А конституционно каждая из остальных 14 республик была равна России. К этому надо добавить и еще одну несправедливость: в нерусских республиках были свои собственные «национальные» коммунистические партии, хотя и подчиненные КПСС, в то время как в России этого никогда не было. Это не имело значения до тех пор, пока Россия доминировала в советской политике, как оно и было на протяжении большей части советской истории: СССР фактически был царской Российской империей под новым большевистским руководством. До этнического возрождения в 1980-х гг. русские мало обращали внимания на какие-либо различия между Россией и Советским Союзом. Для Горбачева СССР также был фактически синонимом России, и его уступки национализму – как и уступки Ленина – были, по сути, тактическими: по его собственному мнению, он следовал первоначальному ленинскому принципу советской федерации[1207]
.Учитывая естественное доминирование России в союзе, национализм в ней развивался относительно медленно. Но к весне 1990 г. националистические настроения и здесь оказались на подъеме. Сторонники жесткой линии в России требовали обзавестись собственной коммунистической партией, в то время как российские либералы хотели превратить недавно созданный парламент Российской Республики в центр быстрых реформ. Таким образом, Горбачев, который предпочел бы сохранить статус-кво в отношении России, столкнулся с вызовами с обеих сторон. И самое главное заключалось в том, что все это происходило не где-то далеко за сотни километров от центра – на периферии СССР, – а прямо у его собственного порога, в Москве[1208]

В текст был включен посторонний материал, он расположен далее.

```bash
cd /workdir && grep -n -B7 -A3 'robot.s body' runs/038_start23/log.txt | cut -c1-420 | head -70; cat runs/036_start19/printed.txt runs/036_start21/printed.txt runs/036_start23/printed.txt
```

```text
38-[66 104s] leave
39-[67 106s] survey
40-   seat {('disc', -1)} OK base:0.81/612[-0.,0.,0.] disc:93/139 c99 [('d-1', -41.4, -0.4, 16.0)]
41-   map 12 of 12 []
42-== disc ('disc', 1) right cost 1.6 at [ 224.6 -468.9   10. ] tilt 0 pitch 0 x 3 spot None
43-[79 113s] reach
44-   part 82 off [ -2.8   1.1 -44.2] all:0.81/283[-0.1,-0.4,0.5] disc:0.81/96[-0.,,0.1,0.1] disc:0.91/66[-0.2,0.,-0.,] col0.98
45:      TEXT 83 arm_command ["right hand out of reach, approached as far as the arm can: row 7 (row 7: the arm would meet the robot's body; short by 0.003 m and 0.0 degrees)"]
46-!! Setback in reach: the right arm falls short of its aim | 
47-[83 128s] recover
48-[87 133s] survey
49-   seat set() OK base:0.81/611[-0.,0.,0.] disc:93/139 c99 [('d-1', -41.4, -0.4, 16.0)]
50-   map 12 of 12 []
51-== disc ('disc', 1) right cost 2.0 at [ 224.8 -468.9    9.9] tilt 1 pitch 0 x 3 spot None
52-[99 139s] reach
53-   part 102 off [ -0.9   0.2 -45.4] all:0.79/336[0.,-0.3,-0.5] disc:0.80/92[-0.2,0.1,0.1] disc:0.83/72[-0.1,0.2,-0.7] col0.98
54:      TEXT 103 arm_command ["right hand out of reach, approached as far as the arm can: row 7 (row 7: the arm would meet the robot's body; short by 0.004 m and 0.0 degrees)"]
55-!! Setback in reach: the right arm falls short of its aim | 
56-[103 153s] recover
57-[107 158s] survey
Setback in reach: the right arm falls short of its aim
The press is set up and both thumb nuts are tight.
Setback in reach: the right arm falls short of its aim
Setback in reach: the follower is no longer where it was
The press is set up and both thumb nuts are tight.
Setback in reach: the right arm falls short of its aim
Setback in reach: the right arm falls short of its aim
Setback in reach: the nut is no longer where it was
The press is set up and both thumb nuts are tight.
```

.В июне 1990 г. коммунисты Российской Федерации наконец-то обзавелись собственной партией[1209]
. Эта новая Коммунистическая партия РСФСР включила в себя почти 60% от общего числа членов КПСС. 20 июня Горбачев выступил на учредительном съезде КП РСФСР. Он сделал это в двух качествах – как глава государства – президент СССР, согласно новой конституции, а также в своей старой роли лидера КПСС, куда официально входила РКП. Но конституционные тонкости уже не имели большого значения, учитывая настроения, царившие в России. Черняев был поражен тем, что его босс просидел весь пятидневный съезд, транслировавшийся в прямом эфире главным советским телевизионным каналом и полностью освещавшийся официальной газетой Верховного Совета РСФСР «Советская Россия». Действительно, он был откровенно шокирован тем, что лидер Советского Союза терпел «оплеухи от этой черни, снес прямое оскорбление от генерала Макашова», «выслушивал вопиющие глупости, не реагировал на просто дикие заявления» реакционеров, ненавидевших его. Шеварднадзе несколько дней спустя нанес ответный удар критикам, сравнив обвинения генерала Альберта Макашова, Егора Лигачева (второго секретаря ЦК КПСС) и других с «охотой на ведьм» в США во времена маккартизма. «Пришло время понять, что ни социализм, ни дружба, ни хорошие соседские отношения, ни уважение не могут быть созданы с помощью штыков, танков и крови». Эти обмены мнениями выявили трещины, открывающиеся в верхушке Советского государства[1210].Но российские сторонники жесткой линии были не единственными, кто был на подъеме. На другом фланге политического спектра российские радикальные реформаторы извлекли выгоду из растущего всплеска демократизации. 4 марта 1990 г. были проведены выборы в 1068-местный Съезд народных депутатов РCФСР. В отличие от выборов в общесоюзный съезд 1989 г., тут не было зарезервированных или заранее распределенных мест – и на этот раз демократы и либералы объединились в движение-партию под названием «Демократическая Россия». Они получили 465 мест, в то время как 417 были завоеваны коммунистами; 176 депутатов колебались между блоками. Среди депутатов был и Борис Николаевич Ельцин[1211]
.Родившийся в 1931 г. в деревне Бутка Свердловской области, Ельцин, как и Горбачев, происходил из простой семьи: его отец работал на стройке, мать была портнихой. После учебы в Уральском политехническом институте в Свердловске и карьерного роста на Свердловском домостроительном комбинате в 1968 г. он вошел в ряды партийной номенклатуры. К 1976 г. он стал первым секретарем Свердловского областного комитета партии – должность, которую он занимал почти десять лет, – и в 1981-м был избран членом Центрального Комитета КПСС.